My favorite way to entertain is to have an appetizer or hors d’oeuvre party. Dinner parties are fun, but they take quite a bit of coordination and, depending on the number of people at the table, can make it difficult for everybody to interact.

I much prefer to prepare and assemble an array of one or two bite dishes, set everything out on the kitchen table/bar/dining room table, set out some small plates and napkins (paper plates are fine), and let everybody graze and mingle.

I like to set up a beverage table in its own spot, complete with plenty of ice, glasses and beverages to let everybody help themselves.

When it comes to planning your appetizer menu, keep it simple. By simple, I mean use a combination of store bought things and homemade, and by all means choose dishes that can be completely made ahead or at least partially.

You can assemble an entire antipasti platter with store bought olives, roasted peppers, good quality salamis, cheeses, etc. Assemble that early on the day of your party, cover with plastic wrap and refrigerate until about half an hour before your guests arrive.

The same goes for a cheese board — just choose a variety of cheeses, some soft, some hard, a good blue cheese and add some grapes, apple slices, etc, and another dish is ready to go with no cooking involved at all.

Fresh vegetables, or crudités, might sound boring, but they don’t have to be. Create a pretty platter with bite sized vegetables and offer several dips for dipping. Ranch is always a crowd pleaser, but a roasted red pepper hummus is a welcome addition.

It’s also nice to have a mixture of hot/warm dishes, cold and room temperature dishes, so keep that in mind when you do your planning.

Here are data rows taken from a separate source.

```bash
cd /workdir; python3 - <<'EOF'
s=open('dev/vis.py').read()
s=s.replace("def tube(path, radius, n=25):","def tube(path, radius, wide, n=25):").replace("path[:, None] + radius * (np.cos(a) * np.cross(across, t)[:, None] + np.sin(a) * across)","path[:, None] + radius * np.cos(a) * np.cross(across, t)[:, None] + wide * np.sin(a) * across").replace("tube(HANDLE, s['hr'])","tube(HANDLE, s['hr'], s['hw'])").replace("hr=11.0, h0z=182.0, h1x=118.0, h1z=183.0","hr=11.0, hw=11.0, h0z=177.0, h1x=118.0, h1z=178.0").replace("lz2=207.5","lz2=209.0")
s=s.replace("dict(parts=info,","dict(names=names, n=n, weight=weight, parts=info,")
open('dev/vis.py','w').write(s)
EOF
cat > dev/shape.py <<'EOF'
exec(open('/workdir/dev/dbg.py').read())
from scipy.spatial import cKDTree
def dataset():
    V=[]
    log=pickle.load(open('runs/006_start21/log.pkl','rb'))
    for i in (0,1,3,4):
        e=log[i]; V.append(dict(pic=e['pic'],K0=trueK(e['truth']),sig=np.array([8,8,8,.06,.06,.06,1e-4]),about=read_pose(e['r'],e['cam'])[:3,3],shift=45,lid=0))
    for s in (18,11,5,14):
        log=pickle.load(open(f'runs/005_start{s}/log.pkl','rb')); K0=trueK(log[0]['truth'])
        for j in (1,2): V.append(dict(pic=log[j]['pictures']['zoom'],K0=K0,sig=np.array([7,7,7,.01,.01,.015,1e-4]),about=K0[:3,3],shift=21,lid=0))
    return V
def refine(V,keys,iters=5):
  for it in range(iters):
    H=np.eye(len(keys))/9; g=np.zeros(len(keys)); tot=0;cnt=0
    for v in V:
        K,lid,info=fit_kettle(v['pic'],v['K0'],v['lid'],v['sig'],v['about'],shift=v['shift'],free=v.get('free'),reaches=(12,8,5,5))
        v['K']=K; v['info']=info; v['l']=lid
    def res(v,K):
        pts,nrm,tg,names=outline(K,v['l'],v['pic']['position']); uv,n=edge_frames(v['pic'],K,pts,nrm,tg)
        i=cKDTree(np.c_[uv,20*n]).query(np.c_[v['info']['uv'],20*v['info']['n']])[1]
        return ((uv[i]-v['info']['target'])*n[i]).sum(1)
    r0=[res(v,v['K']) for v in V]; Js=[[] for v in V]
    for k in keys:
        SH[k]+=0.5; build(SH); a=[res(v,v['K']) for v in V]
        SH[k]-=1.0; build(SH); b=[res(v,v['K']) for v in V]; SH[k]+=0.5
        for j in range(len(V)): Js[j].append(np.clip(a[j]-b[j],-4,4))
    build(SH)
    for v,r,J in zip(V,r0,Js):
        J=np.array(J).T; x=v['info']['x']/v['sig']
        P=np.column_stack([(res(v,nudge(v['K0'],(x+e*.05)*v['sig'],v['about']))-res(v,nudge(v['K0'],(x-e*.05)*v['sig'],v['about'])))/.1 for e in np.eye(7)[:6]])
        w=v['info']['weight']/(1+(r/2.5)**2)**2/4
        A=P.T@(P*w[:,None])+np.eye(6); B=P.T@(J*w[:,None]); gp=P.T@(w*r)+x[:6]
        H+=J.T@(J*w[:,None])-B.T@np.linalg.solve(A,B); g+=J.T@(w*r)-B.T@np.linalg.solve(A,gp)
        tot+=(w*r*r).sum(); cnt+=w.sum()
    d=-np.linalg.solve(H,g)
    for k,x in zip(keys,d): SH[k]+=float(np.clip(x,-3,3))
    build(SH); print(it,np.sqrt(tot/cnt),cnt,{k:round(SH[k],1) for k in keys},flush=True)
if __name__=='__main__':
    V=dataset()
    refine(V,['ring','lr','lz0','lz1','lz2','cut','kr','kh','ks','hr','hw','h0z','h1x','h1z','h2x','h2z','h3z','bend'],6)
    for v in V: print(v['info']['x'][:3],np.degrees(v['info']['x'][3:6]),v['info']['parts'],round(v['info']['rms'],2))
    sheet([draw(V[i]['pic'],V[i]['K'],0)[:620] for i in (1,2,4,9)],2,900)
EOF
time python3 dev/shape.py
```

Labeling the dishes is a nice touch, especially since so many people have dietary restrictions nowadays. Here are some recipes that will hopefully inspire your next holiday gathering.

Roast beef canapes
16 small pumpernickel canapé-style bread, halved diagonally
1 package Boursin garlic and fine herbs cheese, at room temperature
4 slices good quality deli roast beef (Boars Head Londonport is good), cut into eighths
1/2 cup jarred roasted red peppers, patted very dry and sliced thin
3 teaspoons fresh dill

Spread some Boursin on each bread triangle and then top with roast beef, two red pepper strips and some fresh dill. Make ahead by several hours and store wrapped in plastic wrap in the refrigerator.

Smoked salmon rolls
2 tablespoons cream cheese, at room temperature
2 tablespoons sour cream
1 teaspoon fresh lemon juice
Pinch of salt and pepper
2 teaspoons finely minced shallot
2 teaspoons capers, minced
2 teaspoons fresh dill, minced
8 thin slices of smoked salmon
Small baby arugula leaves, or Italian parsley

In a small bowl, combine cream cheese, sour cream, lemon juice, salt, pepper, shallot, capers and dill and mix until thoroughly combined.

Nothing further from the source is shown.